Julia is just the latest makeover. She is the Democrats’ answer to Romney’s family Christmas card. A nation of women on their own, after all, doesn’t relate very well to fecund portraits of smiling white moms and dads with kids and golden retrievers underfoot. With her spare, faceless affect, Julia is meant to evoke a more modern, independent sensibility — with the exception of her life of endless government dependency, that is.
Julia is Mary Tyler Moore on the government’s dime. You’re gonna make it after all, Julia! Just remember who’s responsible on Election Day.
The problem is, like so much of our political rhetoric, Julia is not a composite; she’s a myth. Some of the nation’s single moms may be successful Web designers, but many are poor — fully half have incomes of less than $30,000 a year, compared with just 15 percent of married women. It’s not Pell grants and SBA loans these women rely on but Medicaid and food stamps. And it’s not comfortable retirements in community gardens they contemplate but bleak old age.

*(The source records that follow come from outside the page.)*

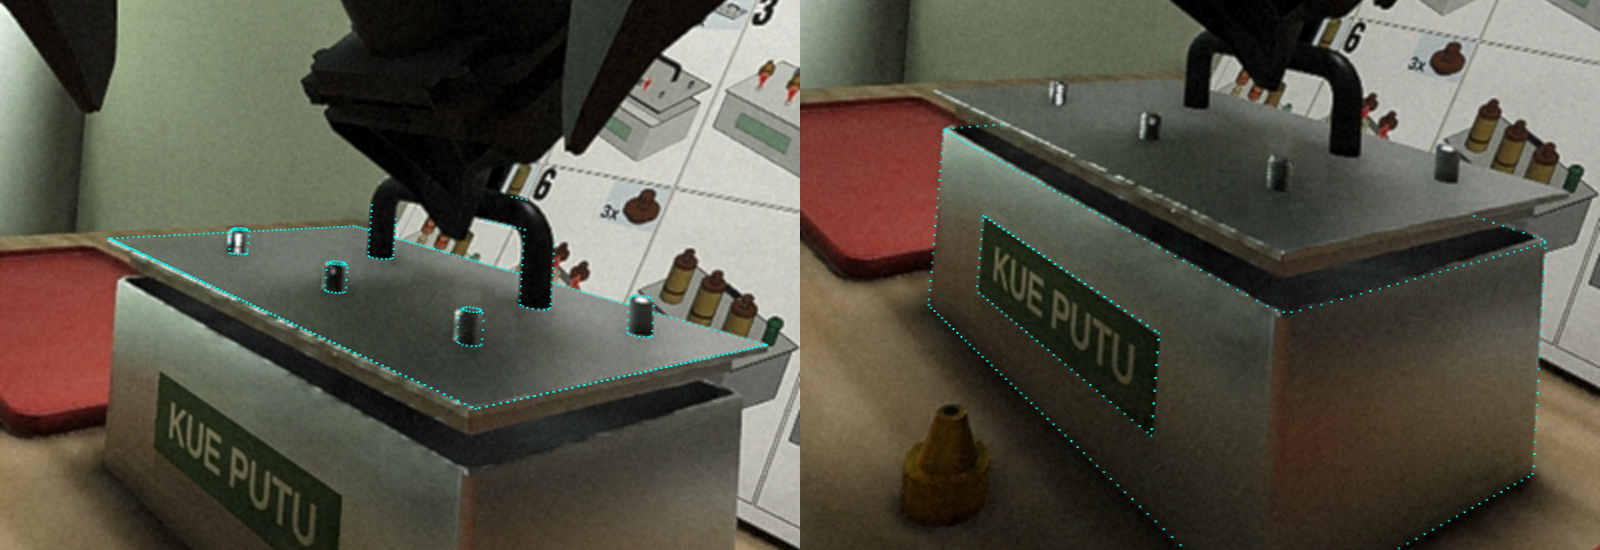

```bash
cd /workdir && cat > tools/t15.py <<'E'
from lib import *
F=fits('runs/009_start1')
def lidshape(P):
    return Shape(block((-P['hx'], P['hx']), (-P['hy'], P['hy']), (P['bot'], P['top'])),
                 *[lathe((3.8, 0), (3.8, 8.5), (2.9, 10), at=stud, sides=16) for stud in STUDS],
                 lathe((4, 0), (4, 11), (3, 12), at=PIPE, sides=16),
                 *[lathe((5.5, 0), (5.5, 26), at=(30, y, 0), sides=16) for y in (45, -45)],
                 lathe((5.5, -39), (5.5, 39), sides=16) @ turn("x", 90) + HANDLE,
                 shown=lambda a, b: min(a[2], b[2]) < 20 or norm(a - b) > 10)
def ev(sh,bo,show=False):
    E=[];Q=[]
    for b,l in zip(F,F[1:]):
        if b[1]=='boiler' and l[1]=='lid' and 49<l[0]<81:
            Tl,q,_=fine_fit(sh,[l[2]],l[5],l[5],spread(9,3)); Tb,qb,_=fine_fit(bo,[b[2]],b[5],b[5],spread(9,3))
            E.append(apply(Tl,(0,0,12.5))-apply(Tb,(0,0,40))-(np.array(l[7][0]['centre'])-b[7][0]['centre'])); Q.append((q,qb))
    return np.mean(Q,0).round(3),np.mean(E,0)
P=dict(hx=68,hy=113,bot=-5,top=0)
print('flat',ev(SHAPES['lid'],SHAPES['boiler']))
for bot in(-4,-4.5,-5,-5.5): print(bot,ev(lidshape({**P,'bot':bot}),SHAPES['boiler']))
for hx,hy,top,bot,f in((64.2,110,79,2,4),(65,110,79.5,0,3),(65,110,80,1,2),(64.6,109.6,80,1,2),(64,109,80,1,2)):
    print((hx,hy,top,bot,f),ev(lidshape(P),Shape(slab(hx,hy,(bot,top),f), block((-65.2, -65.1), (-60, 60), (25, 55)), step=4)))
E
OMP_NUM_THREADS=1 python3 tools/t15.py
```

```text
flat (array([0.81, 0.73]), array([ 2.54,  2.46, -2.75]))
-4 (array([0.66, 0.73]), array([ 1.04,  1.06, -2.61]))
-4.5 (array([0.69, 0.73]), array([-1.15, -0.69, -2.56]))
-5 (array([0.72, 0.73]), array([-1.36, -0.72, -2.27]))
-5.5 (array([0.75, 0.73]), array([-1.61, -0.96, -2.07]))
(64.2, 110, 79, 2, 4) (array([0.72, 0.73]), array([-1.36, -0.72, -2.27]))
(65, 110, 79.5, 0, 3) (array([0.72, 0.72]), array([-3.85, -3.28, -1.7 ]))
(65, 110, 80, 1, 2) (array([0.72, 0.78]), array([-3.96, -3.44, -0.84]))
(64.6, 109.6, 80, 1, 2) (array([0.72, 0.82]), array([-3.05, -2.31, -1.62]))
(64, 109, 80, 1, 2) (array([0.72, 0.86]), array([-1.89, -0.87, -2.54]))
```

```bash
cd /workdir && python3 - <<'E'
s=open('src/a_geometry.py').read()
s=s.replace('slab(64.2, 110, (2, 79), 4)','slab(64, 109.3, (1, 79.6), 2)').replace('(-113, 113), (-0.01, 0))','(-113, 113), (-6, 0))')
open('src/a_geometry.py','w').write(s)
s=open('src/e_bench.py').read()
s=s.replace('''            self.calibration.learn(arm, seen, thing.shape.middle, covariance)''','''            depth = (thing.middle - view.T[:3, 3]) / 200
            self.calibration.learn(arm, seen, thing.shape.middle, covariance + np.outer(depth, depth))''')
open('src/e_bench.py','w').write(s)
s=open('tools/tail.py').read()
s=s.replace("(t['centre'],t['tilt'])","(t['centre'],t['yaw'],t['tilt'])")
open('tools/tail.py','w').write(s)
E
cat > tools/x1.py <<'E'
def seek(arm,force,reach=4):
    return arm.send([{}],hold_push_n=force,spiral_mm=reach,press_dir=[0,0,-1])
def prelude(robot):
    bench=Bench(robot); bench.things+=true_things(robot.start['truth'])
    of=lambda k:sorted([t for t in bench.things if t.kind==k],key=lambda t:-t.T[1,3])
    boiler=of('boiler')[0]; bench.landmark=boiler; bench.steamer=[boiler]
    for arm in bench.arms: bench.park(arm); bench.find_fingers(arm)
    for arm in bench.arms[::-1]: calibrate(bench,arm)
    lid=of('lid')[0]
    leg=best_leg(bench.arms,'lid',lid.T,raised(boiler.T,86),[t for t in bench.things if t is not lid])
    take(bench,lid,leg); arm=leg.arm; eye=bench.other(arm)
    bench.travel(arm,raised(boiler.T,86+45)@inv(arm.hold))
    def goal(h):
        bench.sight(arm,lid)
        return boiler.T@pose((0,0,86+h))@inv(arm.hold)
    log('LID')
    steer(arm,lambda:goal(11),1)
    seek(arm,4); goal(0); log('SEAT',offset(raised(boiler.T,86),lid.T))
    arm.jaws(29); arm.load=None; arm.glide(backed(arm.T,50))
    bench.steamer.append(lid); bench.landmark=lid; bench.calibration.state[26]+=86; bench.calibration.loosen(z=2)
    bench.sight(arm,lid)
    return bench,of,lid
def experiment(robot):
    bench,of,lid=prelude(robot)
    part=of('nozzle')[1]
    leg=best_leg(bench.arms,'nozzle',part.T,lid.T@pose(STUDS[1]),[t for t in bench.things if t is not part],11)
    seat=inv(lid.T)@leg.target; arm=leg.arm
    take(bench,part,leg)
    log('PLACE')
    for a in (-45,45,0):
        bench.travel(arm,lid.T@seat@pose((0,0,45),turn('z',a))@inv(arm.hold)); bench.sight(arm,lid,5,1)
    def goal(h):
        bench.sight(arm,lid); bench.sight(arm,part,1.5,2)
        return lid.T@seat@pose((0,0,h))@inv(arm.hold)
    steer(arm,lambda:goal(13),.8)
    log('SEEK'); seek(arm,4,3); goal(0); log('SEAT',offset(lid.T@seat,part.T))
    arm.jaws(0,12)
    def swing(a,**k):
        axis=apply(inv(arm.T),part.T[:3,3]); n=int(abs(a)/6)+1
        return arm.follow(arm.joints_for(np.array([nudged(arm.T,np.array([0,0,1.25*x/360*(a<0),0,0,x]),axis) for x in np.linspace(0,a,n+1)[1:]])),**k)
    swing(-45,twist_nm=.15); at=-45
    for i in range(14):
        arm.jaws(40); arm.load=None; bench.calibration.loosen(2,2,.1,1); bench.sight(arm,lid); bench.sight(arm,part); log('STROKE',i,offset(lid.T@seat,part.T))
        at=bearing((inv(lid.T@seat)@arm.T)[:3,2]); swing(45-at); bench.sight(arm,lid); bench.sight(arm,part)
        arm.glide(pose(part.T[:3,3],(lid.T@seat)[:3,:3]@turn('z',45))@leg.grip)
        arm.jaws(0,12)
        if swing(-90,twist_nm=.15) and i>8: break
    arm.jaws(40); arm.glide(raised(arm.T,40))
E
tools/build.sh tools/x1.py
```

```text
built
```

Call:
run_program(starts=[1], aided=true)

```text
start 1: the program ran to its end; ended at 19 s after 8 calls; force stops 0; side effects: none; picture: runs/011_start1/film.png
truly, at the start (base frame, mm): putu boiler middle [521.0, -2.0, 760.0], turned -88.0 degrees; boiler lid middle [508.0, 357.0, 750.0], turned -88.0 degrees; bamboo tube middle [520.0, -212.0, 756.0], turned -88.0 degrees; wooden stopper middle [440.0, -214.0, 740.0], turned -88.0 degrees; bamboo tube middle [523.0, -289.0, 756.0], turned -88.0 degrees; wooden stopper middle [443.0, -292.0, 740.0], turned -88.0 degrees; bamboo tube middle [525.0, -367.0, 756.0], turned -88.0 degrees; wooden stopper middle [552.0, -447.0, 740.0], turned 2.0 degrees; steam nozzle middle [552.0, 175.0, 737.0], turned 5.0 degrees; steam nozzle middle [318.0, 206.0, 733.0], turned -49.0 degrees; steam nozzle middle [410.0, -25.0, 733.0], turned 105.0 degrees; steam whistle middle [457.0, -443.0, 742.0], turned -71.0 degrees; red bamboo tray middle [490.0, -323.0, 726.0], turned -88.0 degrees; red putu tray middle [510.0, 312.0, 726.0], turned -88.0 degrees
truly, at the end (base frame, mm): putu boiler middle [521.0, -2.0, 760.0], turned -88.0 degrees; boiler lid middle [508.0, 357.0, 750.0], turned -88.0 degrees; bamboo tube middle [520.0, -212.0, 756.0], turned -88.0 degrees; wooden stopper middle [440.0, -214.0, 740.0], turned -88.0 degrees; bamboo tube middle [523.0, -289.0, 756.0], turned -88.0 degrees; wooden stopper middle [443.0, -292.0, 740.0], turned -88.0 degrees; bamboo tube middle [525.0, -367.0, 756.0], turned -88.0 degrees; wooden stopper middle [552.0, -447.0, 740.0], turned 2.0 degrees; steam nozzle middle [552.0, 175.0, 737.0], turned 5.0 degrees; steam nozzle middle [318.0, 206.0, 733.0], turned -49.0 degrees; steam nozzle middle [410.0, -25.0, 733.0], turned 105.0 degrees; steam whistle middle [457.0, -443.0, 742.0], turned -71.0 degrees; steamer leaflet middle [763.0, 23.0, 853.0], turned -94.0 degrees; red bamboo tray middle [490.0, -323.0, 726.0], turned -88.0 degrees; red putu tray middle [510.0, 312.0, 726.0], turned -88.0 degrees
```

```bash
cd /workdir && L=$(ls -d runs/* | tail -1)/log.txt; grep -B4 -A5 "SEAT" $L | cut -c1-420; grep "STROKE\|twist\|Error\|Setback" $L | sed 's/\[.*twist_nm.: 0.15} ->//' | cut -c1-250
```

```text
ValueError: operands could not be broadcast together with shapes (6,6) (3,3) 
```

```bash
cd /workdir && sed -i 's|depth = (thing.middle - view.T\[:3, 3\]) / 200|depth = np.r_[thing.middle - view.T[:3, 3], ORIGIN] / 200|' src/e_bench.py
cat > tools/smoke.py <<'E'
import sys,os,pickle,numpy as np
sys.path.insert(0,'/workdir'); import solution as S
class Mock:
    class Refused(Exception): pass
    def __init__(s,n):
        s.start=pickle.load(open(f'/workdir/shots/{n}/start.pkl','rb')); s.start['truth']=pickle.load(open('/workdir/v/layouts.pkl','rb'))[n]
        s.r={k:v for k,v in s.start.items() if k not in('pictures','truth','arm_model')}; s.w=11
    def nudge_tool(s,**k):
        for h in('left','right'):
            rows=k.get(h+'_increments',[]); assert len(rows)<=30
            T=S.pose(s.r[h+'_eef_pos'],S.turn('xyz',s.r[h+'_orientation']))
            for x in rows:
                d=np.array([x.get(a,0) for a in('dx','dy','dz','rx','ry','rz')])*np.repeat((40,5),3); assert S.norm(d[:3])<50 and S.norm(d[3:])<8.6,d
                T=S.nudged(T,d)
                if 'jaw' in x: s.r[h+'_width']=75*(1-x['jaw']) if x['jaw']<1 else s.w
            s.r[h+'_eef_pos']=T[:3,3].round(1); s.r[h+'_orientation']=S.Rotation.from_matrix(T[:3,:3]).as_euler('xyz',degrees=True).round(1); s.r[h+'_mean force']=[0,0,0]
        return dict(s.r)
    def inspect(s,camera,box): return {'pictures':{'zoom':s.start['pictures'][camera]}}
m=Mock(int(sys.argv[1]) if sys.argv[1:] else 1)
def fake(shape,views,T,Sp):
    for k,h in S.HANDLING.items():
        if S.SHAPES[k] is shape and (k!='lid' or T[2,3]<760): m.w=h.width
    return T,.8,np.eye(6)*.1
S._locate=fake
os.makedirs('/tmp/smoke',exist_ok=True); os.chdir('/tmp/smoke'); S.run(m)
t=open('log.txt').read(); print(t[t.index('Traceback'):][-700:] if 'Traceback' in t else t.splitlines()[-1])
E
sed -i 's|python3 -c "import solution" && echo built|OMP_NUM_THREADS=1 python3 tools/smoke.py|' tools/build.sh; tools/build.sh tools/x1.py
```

Whereas government benefits were once the state’s compassionate response to women who had lost their husbands, in Julia’s world they are the unquestionable entitlement of women who never married. The decline of marriage and Democratic political opportunism have combined to transform what used to be a situation to be avoided — single motherhood — into a new and proud American demographic, citizens of Obama’s Hubby State.